Los niños hacen lo que ven
Esa tremenda capacidad de aprender a través del ejemplo es una fuerza positiva y negativa a la vez. Tienen mucha razón algunos padres al sentirse avergonzados si los hijos se comportan mal, tomándolo como un indicativo de cómo andan las cosas en la familia. Matrimonios rotos, neurosis, desamor, angustias... y encima: no cultivamos el hábito de la lectura. Es decir, no dejamos abierta ni la puerta de la autoayuda.
Si un niño crece en un ambiente donde hay amor a la lectura, ¡será lector!
Willi Färhrmann, autor alemán con más de 30 libros publicados, entre ellos: Sucedió en la casa vecina y El largo camino de Lukas B., galardonado en 1978 con el "Premio de la Academia para Literatura Infantil y Juvenil", nos aconseja lo siguiente:
"-Yo les digo a los padres que no se olviden del arte de la narración, la madre de todas las alegrías. Pero nadie puede obligar a una persona al amor, a la pasión por los libros; uno sólo puede tentar hacia la lectura. Y, dirigiéndome a los jóvenes, les doy un motivo racional para que consideren lo valioso que es este hábito: nuestra sociedad se va a dividir en una parte que lee y en otra que no lo hace. Y esta última se verá en desventaja frente a aquella. A mi juicio, sólo a través de la literatura se puede comprender y aceptar a las personas otras culturas. Lo más probable es que uno no inicie una guerra contra aquel que ama y entiende".

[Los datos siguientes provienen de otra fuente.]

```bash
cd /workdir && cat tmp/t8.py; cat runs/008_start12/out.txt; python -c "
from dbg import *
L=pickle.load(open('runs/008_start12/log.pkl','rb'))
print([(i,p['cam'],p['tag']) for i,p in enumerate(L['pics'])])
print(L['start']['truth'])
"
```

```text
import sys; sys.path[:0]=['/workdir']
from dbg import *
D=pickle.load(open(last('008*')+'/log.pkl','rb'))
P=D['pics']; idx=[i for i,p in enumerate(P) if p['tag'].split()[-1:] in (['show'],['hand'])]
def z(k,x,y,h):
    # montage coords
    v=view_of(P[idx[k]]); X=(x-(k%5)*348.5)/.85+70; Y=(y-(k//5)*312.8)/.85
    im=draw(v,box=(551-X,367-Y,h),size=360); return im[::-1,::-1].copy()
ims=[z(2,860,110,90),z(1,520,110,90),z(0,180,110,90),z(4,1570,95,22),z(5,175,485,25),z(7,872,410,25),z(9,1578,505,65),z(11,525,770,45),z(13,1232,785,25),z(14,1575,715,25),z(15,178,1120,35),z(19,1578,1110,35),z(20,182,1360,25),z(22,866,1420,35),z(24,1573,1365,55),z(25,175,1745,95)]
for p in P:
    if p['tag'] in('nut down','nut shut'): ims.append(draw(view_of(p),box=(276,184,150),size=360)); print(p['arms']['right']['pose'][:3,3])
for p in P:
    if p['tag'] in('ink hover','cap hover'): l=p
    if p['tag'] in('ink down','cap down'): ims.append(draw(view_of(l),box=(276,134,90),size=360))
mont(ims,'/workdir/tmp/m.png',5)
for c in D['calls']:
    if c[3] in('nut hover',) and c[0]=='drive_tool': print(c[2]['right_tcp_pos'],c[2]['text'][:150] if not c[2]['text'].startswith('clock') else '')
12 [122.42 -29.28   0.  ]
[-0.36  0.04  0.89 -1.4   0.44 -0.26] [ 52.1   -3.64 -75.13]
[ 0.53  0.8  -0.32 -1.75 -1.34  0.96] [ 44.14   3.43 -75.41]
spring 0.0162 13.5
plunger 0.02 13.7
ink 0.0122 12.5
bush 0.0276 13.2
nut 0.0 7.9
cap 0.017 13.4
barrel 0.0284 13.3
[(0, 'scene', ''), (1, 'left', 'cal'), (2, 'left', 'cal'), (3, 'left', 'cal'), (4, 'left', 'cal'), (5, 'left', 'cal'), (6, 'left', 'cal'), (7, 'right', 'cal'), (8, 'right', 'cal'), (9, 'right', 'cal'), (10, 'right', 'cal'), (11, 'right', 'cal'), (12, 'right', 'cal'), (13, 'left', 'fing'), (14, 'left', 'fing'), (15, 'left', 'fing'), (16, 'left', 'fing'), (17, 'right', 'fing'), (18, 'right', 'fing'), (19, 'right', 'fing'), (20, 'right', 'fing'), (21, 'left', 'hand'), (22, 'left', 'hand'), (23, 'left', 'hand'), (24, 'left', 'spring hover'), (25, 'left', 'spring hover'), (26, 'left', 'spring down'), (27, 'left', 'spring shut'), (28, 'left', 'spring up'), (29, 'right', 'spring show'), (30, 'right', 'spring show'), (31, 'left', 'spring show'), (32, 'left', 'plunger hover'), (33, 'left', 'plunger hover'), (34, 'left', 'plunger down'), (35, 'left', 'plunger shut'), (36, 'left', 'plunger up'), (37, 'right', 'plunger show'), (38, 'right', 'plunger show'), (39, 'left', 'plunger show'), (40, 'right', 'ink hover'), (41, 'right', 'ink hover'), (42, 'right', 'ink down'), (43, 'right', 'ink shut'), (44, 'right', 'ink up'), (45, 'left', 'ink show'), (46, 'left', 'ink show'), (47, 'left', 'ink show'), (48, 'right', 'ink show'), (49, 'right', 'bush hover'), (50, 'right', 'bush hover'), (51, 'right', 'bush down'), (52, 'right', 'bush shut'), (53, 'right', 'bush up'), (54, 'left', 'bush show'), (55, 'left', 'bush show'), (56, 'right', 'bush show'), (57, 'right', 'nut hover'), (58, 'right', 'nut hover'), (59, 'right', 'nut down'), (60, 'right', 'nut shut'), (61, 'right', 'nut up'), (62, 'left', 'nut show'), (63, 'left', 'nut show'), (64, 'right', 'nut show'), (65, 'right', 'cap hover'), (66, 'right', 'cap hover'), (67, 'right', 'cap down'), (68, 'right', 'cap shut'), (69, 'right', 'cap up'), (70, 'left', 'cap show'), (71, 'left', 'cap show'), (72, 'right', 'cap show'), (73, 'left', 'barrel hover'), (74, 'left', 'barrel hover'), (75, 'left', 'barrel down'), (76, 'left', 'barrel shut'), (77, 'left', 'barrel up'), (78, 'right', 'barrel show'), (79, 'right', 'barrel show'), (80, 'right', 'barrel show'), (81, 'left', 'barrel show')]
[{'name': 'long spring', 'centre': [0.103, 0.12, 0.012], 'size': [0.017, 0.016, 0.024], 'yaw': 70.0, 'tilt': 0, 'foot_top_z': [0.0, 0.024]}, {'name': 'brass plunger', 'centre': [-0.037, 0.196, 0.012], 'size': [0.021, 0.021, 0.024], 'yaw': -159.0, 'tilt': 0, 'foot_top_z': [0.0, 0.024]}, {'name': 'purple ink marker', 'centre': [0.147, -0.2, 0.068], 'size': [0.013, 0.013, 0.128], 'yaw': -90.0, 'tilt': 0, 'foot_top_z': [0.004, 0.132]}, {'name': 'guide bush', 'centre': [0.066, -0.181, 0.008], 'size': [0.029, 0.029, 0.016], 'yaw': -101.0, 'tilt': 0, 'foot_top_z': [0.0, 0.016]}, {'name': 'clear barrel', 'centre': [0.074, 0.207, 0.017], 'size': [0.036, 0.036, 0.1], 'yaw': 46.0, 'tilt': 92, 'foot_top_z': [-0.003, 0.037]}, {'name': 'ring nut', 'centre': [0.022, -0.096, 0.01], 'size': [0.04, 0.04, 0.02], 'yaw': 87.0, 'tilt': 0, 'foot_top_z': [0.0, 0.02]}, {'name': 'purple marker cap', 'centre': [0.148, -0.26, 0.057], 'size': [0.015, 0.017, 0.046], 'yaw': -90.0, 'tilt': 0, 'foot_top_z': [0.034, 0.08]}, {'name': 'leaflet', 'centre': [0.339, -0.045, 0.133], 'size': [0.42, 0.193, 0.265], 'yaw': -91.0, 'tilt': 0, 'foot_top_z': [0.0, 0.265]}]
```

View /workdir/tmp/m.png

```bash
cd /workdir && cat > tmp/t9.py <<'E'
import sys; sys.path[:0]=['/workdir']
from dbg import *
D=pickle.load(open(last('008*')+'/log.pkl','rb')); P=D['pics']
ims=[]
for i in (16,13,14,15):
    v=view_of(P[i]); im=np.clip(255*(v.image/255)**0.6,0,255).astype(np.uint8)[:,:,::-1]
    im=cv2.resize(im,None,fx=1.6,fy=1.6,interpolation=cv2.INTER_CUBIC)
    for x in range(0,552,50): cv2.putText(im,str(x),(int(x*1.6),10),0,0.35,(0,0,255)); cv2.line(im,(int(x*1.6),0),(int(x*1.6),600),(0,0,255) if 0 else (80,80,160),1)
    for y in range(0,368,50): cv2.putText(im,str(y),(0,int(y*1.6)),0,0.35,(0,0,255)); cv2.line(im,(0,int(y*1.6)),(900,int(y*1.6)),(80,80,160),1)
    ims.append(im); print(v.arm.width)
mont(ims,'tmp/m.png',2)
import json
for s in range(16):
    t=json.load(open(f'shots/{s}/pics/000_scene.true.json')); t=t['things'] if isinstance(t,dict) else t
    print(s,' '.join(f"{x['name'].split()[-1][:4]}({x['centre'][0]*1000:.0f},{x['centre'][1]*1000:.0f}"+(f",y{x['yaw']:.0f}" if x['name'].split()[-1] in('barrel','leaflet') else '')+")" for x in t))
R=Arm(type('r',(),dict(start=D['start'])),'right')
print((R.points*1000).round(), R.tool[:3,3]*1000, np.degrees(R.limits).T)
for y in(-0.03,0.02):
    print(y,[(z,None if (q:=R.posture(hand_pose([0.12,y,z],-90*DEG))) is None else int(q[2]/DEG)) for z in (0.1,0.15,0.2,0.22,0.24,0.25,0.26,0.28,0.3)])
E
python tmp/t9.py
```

¿Cómo se vuela a través de un texto literario?
Ian Calvi nos recuera que poseemos la capacidad de reproducir con la imaginación hechos y sujetos, recreándolos en cuadros mentales usando la fantasía.
La fantasía es la azotea del edificio de nuestra imaginación. Allí inventamos y reproducimos la materia preciosa que son las imágenes, nuestros pensamientos transformados.
Decir liteatura infantil es hacer buen empleo de la imagiación responsable.
Michael Ende, tambión alemán, merecedor del "Premio Janusz Korczak", el "Lorenzo Il Magnifico" y el "Premio al Mejor Libro Juvenil Alemán", escribió La Historia Interminable, basándose en que los niños y jovencitos, nuestra sociedad, han perdido la capacidad de imaginar, de soñar... Los adultos irremediablemente olvidamos cultivar una parte del espíritu si no soñamos.
En esta novela juvenil, llevada al cine con mucho éxito, FANTASíA es un mundo hermoso surgido del ánimo de cada lector pero está desapariendo, junto a la Emperatriz Infantil, devorados por la NADA.
Para nuestra realidad, la NADA es el vacío. La ausencia de vivencias e iniciativas. El desgano y la indolencia. la nada es que nuestros niños no saben leer y los que leen no tienen incentivos para hacerlo. La nada es la necesidad de crear los libros a nivel de obras literaria que los jóvenes dominicanos se merecen. La nada es la incapacidad de mostrarnos y aceptarnos con nuestros autónticos valores nacionales o insistir en hacer didáctica, instruir y llevar moraleja sacrificando el goce estético.
Tenemos fe en que muchos niños y adolescentes, desde la íntima relación que se produce cuando leen, están a punto de entrar dentro del libro con la más grandiosa explosión de futuro que nace de la Literatura Infantil y Juvenil.

Leibi Ng
Ex-Directora de la Revista Tobogán
Fundadora del Grupo de Literatura Infantil y Juvenil Pedro Henríquez Ureña.
Fundadora del Círculo Dominicano de Escritores para Niños y Jóvenes.